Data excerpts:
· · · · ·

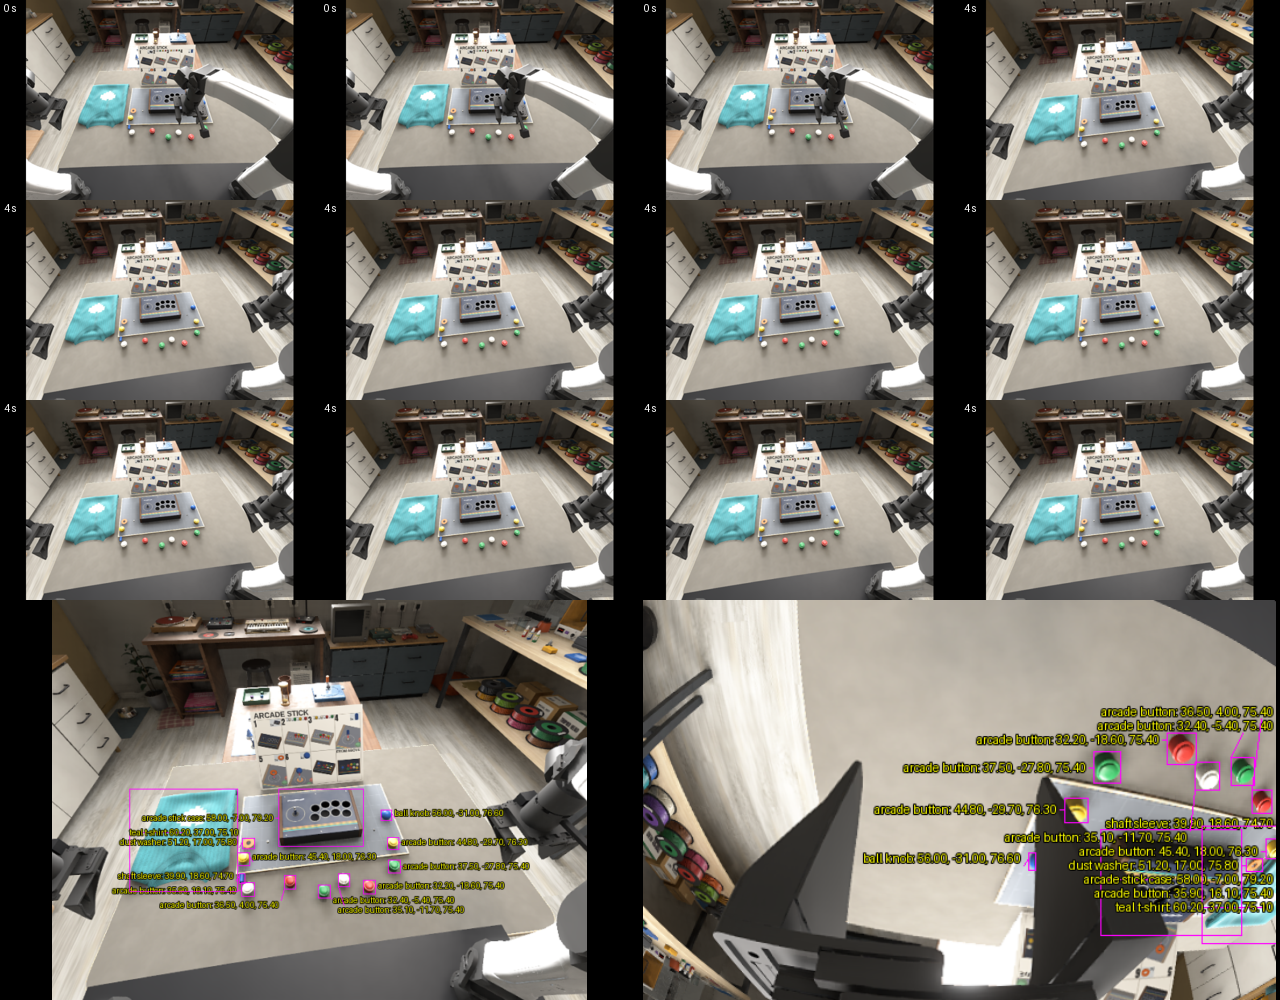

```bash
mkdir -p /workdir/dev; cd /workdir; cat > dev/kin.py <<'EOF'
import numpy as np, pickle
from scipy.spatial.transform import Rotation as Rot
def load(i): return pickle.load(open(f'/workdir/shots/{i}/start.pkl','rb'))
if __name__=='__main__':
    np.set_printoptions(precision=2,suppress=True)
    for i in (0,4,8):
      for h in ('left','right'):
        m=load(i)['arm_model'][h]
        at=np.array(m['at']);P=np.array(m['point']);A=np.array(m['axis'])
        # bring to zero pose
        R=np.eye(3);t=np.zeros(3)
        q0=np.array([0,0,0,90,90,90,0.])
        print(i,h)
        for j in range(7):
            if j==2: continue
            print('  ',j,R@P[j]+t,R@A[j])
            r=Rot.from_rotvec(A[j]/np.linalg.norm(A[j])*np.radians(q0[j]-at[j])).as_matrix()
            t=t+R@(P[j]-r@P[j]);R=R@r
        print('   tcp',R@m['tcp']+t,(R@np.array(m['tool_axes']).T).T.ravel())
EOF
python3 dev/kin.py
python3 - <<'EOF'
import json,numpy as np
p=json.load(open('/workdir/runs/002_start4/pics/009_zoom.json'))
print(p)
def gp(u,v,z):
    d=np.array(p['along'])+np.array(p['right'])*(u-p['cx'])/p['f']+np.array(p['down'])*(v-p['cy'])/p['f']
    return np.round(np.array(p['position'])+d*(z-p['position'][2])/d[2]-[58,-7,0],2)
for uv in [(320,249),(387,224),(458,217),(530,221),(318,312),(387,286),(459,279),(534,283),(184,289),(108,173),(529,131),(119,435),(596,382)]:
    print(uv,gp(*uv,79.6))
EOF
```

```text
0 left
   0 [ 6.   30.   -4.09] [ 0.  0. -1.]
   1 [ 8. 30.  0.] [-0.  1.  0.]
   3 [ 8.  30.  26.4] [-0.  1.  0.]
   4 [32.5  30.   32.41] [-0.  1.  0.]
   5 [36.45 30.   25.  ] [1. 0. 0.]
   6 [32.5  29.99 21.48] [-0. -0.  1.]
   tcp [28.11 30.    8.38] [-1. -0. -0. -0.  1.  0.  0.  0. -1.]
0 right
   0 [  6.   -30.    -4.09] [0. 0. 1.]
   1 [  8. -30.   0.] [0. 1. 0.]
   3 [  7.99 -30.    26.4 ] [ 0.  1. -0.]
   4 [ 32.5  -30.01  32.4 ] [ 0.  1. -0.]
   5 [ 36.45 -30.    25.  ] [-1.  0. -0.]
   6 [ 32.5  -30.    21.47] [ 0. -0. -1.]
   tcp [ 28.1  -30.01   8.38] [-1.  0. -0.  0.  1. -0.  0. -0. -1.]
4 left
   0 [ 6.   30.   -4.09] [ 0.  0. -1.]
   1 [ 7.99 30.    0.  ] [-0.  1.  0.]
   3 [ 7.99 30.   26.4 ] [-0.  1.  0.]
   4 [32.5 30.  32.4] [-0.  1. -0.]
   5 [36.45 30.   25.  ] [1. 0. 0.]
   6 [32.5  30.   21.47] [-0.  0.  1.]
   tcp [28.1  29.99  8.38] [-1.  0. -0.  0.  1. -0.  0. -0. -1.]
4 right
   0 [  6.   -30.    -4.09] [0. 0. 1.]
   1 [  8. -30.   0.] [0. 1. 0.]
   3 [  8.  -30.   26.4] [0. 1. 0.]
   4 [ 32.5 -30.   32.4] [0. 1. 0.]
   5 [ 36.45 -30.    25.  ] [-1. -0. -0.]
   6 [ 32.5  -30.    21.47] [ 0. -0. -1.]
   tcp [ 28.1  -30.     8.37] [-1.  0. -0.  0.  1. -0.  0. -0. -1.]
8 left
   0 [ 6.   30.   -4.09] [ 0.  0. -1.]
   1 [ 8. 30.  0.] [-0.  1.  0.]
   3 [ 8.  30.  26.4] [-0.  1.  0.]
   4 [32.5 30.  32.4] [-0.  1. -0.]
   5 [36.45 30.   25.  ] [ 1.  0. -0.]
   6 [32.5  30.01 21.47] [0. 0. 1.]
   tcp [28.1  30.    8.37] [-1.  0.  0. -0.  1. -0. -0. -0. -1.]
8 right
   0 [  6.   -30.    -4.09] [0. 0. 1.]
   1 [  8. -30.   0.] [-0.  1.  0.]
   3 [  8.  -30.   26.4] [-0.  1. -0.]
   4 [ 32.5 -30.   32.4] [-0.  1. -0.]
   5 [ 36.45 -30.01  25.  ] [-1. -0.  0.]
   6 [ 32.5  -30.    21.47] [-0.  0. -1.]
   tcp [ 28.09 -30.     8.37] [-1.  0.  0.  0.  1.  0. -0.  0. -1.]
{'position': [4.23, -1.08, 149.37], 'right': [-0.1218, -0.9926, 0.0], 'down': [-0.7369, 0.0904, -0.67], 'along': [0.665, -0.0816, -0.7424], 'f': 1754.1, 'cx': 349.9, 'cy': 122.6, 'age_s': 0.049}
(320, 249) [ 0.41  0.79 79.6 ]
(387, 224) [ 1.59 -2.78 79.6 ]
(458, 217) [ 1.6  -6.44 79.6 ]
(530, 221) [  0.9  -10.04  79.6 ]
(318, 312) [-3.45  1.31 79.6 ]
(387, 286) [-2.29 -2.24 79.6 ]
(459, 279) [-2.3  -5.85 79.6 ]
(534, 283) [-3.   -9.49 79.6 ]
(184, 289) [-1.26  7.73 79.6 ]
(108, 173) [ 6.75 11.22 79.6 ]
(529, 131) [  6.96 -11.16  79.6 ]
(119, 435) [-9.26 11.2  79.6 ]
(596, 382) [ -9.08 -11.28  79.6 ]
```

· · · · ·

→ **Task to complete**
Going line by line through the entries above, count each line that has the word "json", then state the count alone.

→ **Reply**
2